Depuis 2023, les deux Etats disposent chacun d'un club informel de pays pour défendre leurs priorités énergétiques. Autour de la France, "l'Alliance européenne du nucléaire" gagne de nouveaux supporters. Après la Belgique en février, l'Italie a indiqué mi-juin rejoindre les partisans de l'atome, aux côtés de la Bulgarie, la Croatie, la Finlande, la Hongrie, les Pays-Bas, la Pologne, la République tchèque, la Roumanie, la Slovaquie, la Slovénie et la Suède. La Grèce pourrait également en faire autant.
"L'élargissement de l'Alliance rend le sujet un peu incontournable", souligne Neil Makaroff, expert des questions de transition climatique au think tank Strategic Perspectives. Ces pays ont la volonté "de rendre le nucléaire neutre politiquement", explique-t-il, quand l'atome était l'une des lignes de fracture les plus profondes au sein de l'UE ces dernières années.
"Guerre de religion"
Avec l'Autriche, l'Allemagne fait quant à elle partie "des Amis des renouvelables" aux côtés notamment de l'Espagne, du Portugal, de l'Irlande, du Danemark, du Luxembourg et des Etats baltes.
Chacun tient son petit déjeuner informel les jours des conseils des ministres de l'énergie, certains pays comme les Pays-Bas naviguant entre les deux réunions.

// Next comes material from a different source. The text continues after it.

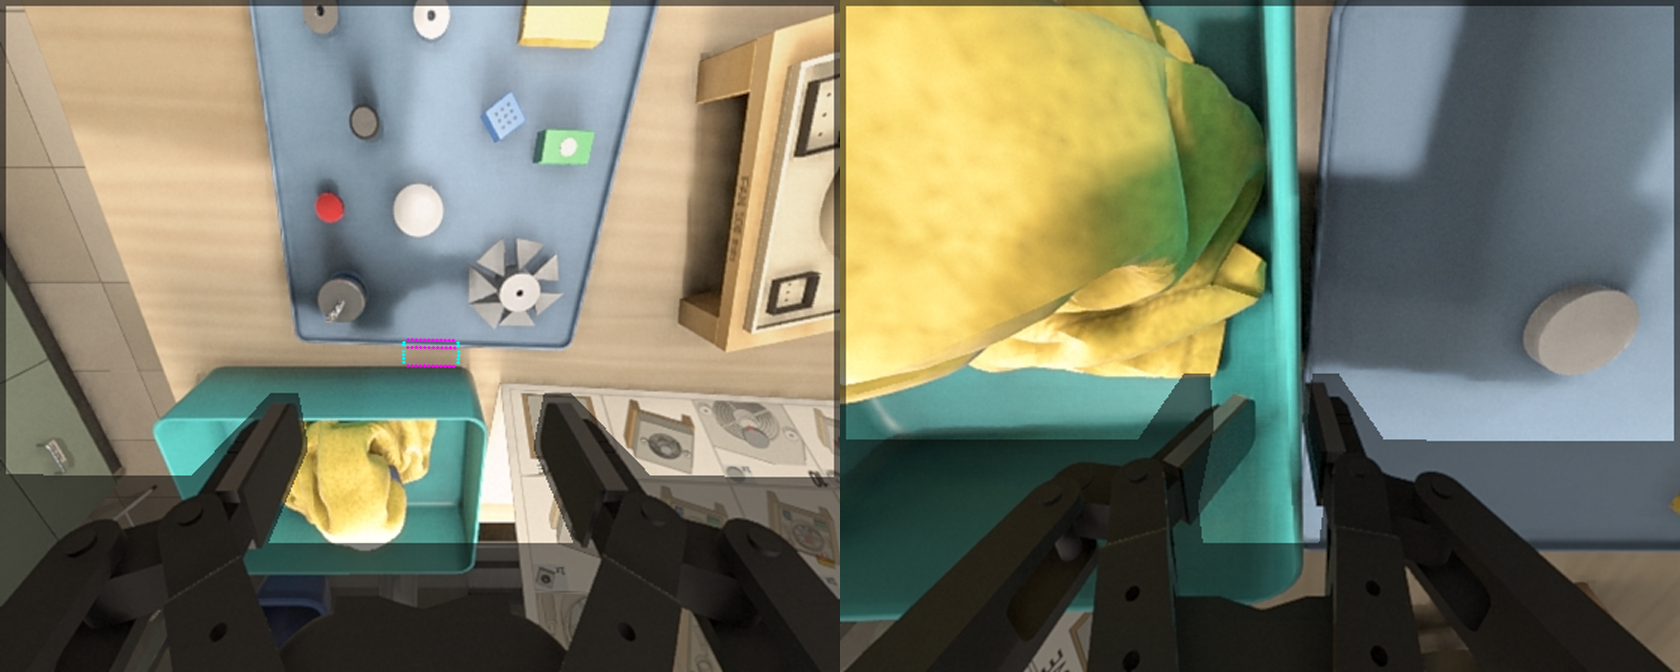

Mais l e clivage est moins profond qu'il y a deux ans: de plus en plus de gouvernements soulignent la complémentarité des différentes énergies pour accélérer l'électrification du continent.
La France mise même sur une ouverture de l'Allemagne depuis que le nouveau chancelier Friedrich Merz a signé une tribune de presse avec Emmanuel Macron, en mai, vantant la "neutralité technologique", soit "un traitement non discriminatoire de toutes les énergies bas carbone au sein de l’Union européenne".
"Les Allemands sont prêts" à sortir de "la guerre de religion sur le nucléaire", lançait fin mai le ministre français en charge de l'énergie, Marc Ferracci. Mais les avis divergent entre les ministres au sein de la coalition allemande. Et l'Allemagne, première contributrice nette du budget de l'Union européenne, irait-elle jusqu'à accepter des fonds européens pour le nucléaire ? "Cela peut être potentiellement un sujet de conflit", estime Neil Makaroff.
Quelle "neutralité technologique" au sein de l'Europe?
Avec une autre bataille dans les mois qui viennent: l'avenir de la législation européenne sur les énergies renouvelables, que la France voudrait transformer en directive sur les "énergies décarbonées" pour y intégrer le nucléaire.
Début juillet, Paris a déjà revendiqué une "victoire" dans une proposition de la Commission sur l'objectif climatique de l'UE en 2040, car l'exécutif européen y mentionne noir sur blanc le concept de "neutralité technologique" si cher aux Français. Même dans les scénarios les plus nucléarisés, ce sont néanmoins l'éolien et le solaire qui domineront le mix énergétique européen dans les décennies à venir.
En 2024, selon les dernières données Eurostat, les énergies renouvelables représentaient 47,3% de la production d'électricité dans l'UE contre 23,4% pour l'énergie nucléaire. "A court terme, le gros du travail sur l'électrification passera par les renouvelables", prévient Neil Makaroff. En matière d'éolien et de solaire, la France est régulièrement épinglée par Bruxelles pour son retard par rapport aux objectifs européens.